他一這麼說,族裡一眾人隻好一臉猶豫的起身。
賴氏也趕忙站起來,卻不是大家以為的挽留,而是笑容滿麵又親切的道:“也不早了,二伯年紀大了,是該回去早點休息,我就不留你們了!”
三兩句話,聽得老村長差點吐血!
這是嫌他老了?嫌他不中用了?
他年紀是大了,可還沒到被人這麼不尊敬的程度!
“哼!”老村長重重的一聲,接著就有力的邁起步子要往外走。
“哼!”老村長重重的一聲,接著就有力的邁起步子要往外走。
賴氏在他身後又喊了句:“二伯慢走!”
這一喊直接讓得老村長腳步一頓,雙腳一個不小心就錯亂地絆到堂屋的門檻,頓時趔趄著往前撲倒過去!
“哎唷!二伯!”賴氏沒有想到會發生這種意外,第一個衝過去想拉住他。
“二伯!”然而,還有一道身影快如閃電,已經是先於她之前衝過去,隻見老八身手矯健如電,一個飛撲卻是更結實的帶著老村長撲倒在地……
空氣有一秒鐘的沉寂。
接著,老村長痛苦地呻吟,夾雜著對老八怒火滔天卻無甚力氣的罵聲,賴氏驚慌小心的和眾人一起拉著老村長起來,可結果老五一個不小心,拉著老八一起躺倒,再次壓到了老村長的身上!
“嗷——”一聲綿長的痛呼,劃破整個夜的蘇家小院。
宋青衣看著這一幕,忽然的,前世對於老村長發號施令將她沉塘的怨念,隨著夜來的風靜默的飄散消失。
身為村長,他有自己恪守的一條陳規。
與人通奸的女人,就是要被浸豬籠沉塘,每一個人都這樣理所當然的認為。
當時的她被算計得太狠,沒有人為她證明清白,所有退路被堵死,說實在的,跟她自己的愚蠢與無知分不開關係,甚至可以說,那一定程度上是她自作自受。
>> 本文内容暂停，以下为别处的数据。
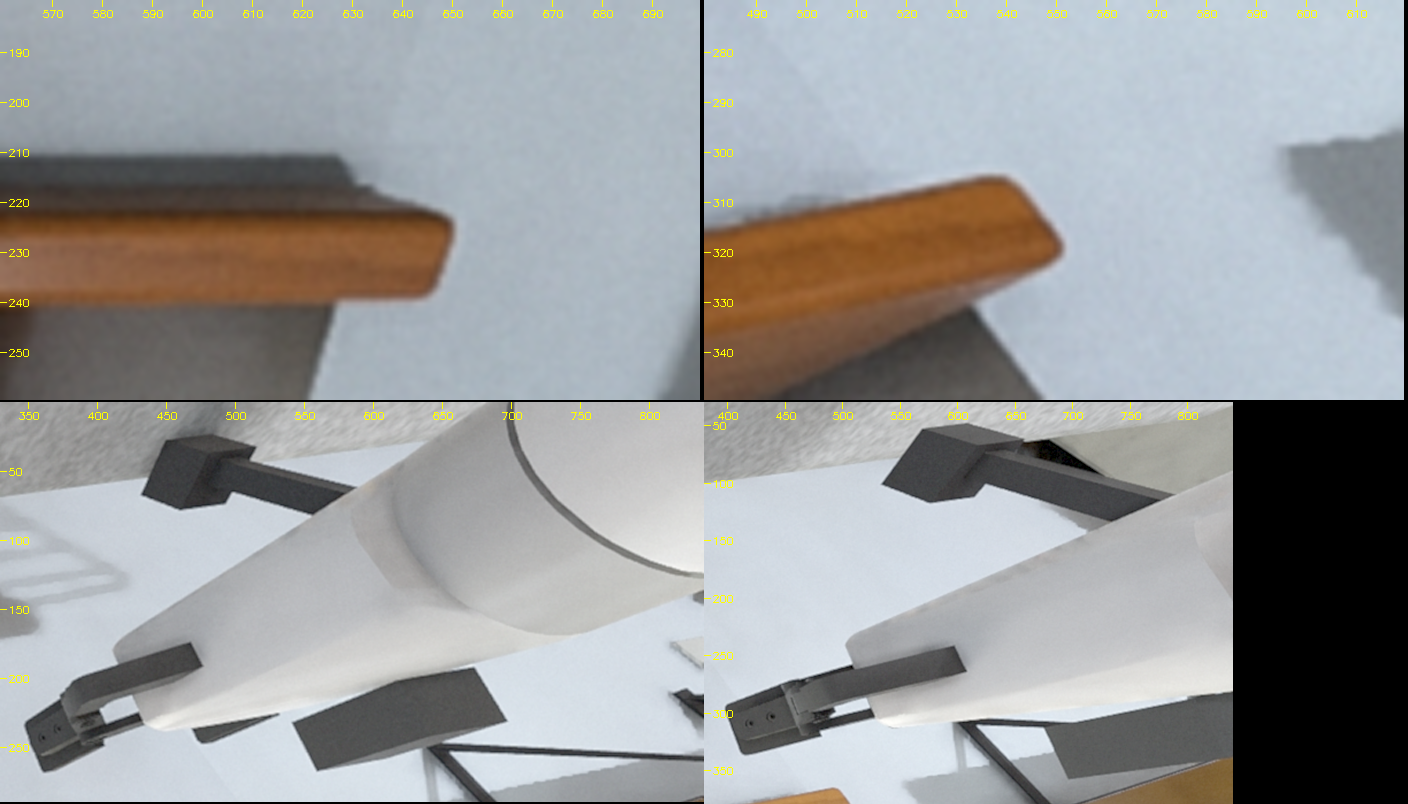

不管怎麼說,今晚上,這陳腐的老東西也算是得到了教訓!
年紀這麼大了,摔這麼一下肯定得在床上好好地躺一陣子了!
宋青衣覺得解氣了!
她沒有像其他的婦人那樣上前對老村長表以慰問與關心,就那麼平靜而又無聲、冷漠的站在那裡,嘴角卻悄悄地翹起一絲開心的笑意。
蘇漸聞略有譏諷的視線,早就從老村長以及其他眾人身上挪開。
而他微一轉眸,就發現了弟媳婦正站在一旁,看著老村長的慘狀悄聲的樂著。
那一絲笑,並不顯眼。
可仔細看就會發現,她一雙細眸正快樂的發亮。
蘇漸聞被感染了一般,跟著也悄悄地翹起了嘴角。
……
……
“唉,我本來隻是想冷一冷二伯,這樣也省的他繼續問東問西,走了好了,誰知道做的過了,竟然害的他跌倒!”送走了諸人,賴氏自責起來。